伏島さんは戦後、記憶をたよりに震洋の模型を作っていました。震洋による特攻の存在を形に残しておきたいという思いからです。爆薬の容器やそこにつながる3つの信管、そしてエンジンやスクリュー。模型は、資料にも残っていない細部まで精巧に再現されていました。「これは、ベニヤのボートに命を預けていたことの証し。そして、そこから生きて帰ってきたことの証しなんだ。」高部さんと伏島さん、2人の元隊員の証言を聞き、個人の意志が無視され理不尽なことがまかりとおる時代があったことを改めて認識させられました。

震洋から何を学び伝えるか

取材を進める中で、はじめは知らなかった震洋の姿が、どんどん迫ってくるように感じました。
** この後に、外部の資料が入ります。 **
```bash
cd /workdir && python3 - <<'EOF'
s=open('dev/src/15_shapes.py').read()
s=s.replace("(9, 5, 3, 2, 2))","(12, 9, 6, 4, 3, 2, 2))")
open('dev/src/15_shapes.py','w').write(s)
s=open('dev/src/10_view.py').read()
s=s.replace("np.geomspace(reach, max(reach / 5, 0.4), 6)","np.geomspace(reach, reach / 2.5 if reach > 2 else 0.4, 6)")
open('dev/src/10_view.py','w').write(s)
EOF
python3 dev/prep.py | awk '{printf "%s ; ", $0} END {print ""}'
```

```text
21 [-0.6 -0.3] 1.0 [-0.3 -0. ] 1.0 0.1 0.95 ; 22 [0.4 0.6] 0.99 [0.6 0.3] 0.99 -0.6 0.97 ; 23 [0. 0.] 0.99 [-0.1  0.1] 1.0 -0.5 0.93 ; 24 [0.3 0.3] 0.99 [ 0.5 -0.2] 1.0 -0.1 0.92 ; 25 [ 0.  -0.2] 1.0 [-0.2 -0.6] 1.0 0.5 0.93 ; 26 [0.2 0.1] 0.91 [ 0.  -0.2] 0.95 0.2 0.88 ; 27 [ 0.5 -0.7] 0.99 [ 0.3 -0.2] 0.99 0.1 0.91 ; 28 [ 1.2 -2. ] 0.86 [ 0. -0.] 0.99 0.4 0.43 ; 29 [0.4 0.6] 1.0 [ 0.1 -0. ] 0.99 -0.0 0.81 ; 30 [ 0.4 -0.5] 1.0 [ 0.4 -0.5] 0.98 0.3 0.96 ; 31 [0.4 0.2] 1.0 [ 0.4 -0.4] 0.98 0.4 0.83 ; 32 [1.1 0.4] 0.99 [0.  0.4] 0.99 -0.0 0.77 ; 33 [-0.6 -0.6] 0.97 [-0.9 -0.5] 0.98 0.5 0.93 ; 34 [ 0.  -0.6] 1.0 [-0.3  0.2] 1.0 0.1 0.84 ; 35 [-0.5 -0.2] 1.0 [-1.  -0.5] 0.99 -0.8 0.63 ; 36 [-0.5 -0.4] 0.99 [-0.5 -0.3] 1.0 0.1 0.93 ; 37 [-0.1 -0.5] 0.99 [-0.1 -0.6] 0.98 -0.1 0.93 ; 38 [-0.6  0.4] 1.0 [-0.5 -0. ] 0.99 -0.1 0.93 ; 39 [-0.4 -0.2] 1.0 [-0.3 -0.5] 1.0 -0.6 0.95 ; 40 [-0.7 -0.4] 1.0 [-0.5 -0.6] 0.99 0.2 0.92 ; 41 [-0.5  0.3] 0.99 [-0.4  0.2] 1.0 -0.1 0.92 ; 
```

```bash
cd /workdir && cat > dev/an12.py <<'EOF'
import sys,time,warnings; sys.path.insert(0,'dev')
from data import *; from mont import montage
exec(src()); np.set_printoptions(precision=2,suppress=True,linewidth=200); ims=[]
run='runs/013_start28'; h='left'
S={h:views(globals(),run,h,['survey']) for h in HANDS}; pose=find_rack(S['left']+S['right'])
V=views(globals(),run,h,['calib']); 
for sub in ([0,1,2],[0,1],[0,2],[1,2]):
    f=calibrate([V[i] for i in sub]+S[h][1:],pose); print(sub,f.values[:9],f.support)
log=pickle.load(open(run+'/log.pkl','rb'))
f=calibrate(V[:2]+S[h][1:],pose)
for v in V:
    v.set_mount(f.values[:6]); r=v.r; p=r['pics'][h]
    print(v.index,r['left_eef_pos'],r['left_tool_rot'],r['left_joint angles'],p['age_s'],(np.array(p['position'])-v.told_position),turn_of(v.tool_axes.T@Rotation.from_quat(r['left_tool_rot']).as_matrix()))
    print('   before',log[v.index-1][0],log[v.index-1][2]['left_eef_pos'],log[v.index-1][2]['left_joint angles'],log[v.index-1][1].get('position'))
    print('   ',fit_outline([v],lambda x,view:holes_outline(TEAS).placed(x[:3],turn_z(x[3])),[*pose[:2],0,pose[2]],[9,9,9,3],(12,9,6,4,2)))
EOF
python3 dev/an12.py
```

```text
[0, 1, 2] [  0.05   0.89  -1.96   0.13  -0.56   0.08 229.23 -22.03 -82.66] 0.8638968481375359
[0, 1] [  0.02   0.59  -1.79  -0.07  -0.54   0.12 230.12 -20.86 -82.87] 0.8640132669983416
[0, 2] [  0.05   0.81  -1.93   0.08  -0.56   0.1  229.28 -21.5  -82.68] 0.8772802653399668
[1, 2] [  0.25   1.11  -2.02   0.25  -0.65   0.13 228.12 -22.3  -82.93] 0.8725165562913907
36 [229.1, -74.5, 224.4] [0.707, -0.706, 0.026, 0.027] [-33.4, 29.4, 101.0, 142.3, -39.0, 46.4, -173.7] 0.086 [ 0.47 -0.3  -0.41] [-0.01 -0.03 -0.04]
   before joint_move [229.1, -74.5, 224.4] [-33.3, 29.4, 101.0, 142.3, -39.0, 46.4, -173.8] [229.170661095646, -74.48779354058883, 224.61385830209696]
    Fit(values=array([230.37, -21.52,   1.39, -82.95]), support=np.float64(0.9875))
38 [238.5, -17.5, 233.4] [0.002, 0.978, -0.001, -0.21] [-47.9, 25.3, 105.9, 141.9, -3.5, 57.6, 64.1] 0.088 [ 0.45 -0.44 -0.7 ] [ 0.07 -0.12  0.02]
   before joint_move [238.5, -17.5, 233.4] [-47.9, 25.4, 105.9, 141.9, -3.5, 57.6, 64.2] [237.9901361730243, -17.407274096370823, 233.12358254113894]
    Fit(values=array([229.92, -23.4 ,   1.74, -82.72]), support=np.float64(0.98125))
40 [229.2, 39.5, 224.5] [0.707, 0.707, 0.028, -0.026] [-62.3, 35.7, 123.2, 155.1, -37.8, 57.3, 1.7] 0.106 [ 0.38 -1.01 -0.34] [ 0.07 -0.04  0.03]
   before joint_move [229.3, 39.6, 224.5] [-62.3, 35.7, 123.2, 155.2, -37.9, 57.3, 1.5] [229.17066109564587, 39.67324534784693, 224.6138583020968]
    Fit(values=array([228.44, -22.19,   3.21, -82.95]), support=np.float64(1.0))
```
水中で撮影した残骸の映像を見た伏島さんは、爆薬の容器の形状や信管の数や位置が、震洋のものとそっくりだと証言しました。残骸の見つかった館山を訪れた高部さんは、上官の命令で震洋を海に沈めて処分した場所と、今回残骸が見つかった場所が、ほぼ同じだったことを証言しました。

残骸が震洋のものである可能性は限りなく高いことが分かりましたが、比較する資料や現物がほとんど残っていないため、それが震洋だという確かな証拠は現時点ではまだ得られていません。それでも、震洋について調べ、元隊員に話を聞くきっかけとなった残骸の存在は非常に大きなものでした。

高部さんが取材の最後に語った言葉です。「私たちが経験したことは無駄だったようにも思う。それでも何かの形で残しておかないと、過去の無かったものになってしまう」

震洋という存在から何を学び、何を伝えていくのか。無謀な特攻を生んだ戦争を、再び起こさせないために何ができるのか。海底で見つかった残骸の存在が、多くの人に考えるきっかけを与えてくれればと思います。